- Other names: El Chuta;
- Employers: Mexican Army (1979–1981); Los Zetas (suspected);
- Criminal charge: Drug trafficking;
- Criminal status: Fugitive

= Jorge López Pérez =

Mexican drug lord

Jorge López Pérez, also known as El Chuta, is a Mexican suspected drug lord and high-ranking member of Los Zetas, a criminal group based in Tamaulipas, Mexico. López Pérez joined the Mexican Army in 1979. He specialised in martial arts, parachuting, explosives and guerrilla warfare tactics. In 1981, he deserted from the military and joined a cell of the Juárez Cartel, where he coordinated drug trafficking operations in Cancún. In the early 2000s, López Pérez left and worked as an independent trafficker before joining the Gulf Cartel. He became one of the first members of the cartel's newly formed paramilitary wing, Los Zetas. Like López Pérez, most of the first members of Los Zetas were ex-military. Wanted on drug trafficking charges, he is one of the last remaining fugitives from the early Zetas generation.

==Early life and career==
López Pérez joined the Mexican Army on 1 October 1979. He was enrolled as a paratrooper in the Parachute Rifle Brigade (Spanish: Brigada de Fusileros Paracaidistas) and was stationed at the Santa Lucía military base in the State of Mexico. During his tenure in the military, he became a specialist in martial arts, parachuting, explosives and guerrilla warfare tactics. He deserted from the military on 17 September 1981. López Pérez then joined the Juárez Cartel and was assigned to head drug trafficking operations in Cancún. He was part of a Quintana Roo-based cell headed by kingpin Alcides Ramón Magaña ("El Metro"). The local gang was known as the Cancún Cartel and/or the Southeast Cartel.
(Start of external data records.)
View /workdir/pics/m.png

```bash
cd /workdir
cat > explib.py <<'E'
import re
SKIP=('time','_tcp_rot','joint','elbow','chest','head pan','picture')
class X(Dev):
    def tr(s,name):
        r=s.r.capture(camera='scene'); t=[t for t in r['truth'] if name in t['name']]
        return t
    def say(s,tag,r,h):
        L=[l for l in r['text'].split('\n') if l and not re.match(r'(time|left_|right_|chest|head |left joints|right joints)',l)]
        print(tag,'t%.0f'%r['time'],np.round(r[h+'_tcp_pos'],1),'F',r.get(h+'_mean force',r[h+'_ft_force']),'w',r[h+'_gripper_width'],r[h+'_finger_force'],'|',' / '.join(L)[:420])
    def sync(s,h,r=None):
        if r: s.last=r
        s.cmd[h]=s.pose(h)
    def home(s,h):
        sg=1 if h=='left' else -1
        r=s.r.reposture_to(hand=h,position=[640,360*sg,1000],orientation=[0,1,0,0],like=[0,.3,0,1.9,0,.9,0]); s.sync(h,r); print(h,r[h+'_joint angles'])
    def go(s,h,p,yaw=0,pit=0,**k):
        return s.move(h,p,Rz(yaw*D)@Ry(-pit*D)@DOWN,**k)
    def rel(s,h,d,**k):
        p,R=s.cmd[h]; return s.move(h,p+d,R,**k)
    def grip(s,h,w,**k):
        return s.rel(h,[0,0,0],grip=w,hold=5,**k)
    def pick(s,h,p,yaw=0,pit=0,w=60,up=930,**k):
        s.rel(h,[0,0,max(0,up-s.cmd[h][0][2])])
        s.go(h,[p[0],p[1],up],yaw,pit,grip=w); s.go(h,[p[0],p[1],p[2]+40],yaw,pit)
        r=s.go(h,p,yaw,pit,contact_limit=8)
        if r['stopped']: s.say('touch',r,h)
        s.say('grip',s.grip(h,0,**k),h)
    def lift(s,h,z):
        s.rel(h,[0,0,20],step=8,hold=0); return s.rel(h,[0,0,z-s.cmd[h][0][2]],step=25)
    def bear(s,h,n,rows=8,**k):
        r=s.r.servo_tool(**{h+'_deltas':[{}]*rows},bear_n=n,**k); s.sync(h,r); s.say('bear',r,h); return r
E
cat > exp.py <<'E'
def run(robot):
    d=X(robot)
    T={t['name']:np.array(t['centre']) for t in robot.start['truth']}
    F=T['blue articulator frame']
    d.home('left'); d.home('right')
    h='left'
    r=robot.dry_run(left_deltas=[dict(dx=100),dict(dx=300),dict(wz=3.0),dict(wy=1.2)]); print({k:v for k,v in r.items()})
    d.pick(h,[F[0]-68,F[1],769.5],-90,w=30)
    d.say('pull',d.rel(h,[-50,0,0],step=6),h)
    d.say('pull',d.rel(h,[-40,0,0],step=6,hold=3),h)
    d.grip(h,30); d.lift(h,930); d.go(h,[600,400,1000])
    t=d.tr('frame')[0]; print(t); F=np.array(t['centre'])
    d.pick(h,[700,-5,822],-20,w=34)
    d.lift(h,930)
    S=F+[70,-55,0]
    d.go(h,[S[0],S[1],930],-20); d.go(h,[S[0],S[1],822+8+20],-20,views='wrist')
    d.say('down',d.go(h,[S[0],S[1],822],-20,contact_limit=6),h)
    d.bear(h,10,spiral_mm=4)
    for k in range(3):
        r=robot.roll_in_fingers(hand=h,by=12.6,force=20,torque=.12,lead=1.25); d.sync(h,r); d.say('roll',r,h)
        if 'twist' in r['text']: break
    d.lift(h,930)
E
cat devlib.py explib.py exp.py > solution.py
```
When Ramón Magaña was arrested in June 2001, his colleague Jesús Albino Quintero Meraz ("El Beto") contacted López Pérez with a new job offer. Quintero Meraz suggested that he join the Gulf Cartel under kingpin Osiel Cárdenas Guillén. However, López Pérez moved to Veracruz and became successful as an independent drug trafficker instead. After Quintero Meraz was arrested in 2002, López Pérez moved to Yucatán to manage Colombian narcotics with several local smugglers. He fled to Tamaulipas in 2003 after the Mexican Army's efforts to apprehend him intensified.

Once in Tamaulipas, he was hired by Rogelio González Pizaña ("Z-2") and formally joined Los Zetas, the Gulf Cartel's newly formed paramilitary group that was originally composed of ex-commandos. López Pérez knew a number of members of Los Zetas from his days in the military. His alias "El Chuta" derived from the word "parachuting". López Pérez is often cited as one of the founding members of Los Zetas. When the group was formed in the late 1990s, it was originally responsible for proving security services to Cárdenas Guillén and carrying out executions on the cartel's behalf. However, it underwent organizational changes over the years and began to involve itself in other criminal activities, like drug trafficking alongside the Gulf Cartel. Due to his previous experience in the Juárez Cartel and his knowledge of drug operations in the area, López Pérez was assigned to coordinate drug trafficking activities for Los Zetas in Cancún. He was responsible for coordinating smuggling activities at the Cancún International Airport. According to security forces, López Pérez and other members of Los Zetas based in the Mexican states of Quintana Roo, Yucatán, Chiapas, and Campeche receive protection from corrupt municipal authorities and former members of the Juárez Cartel.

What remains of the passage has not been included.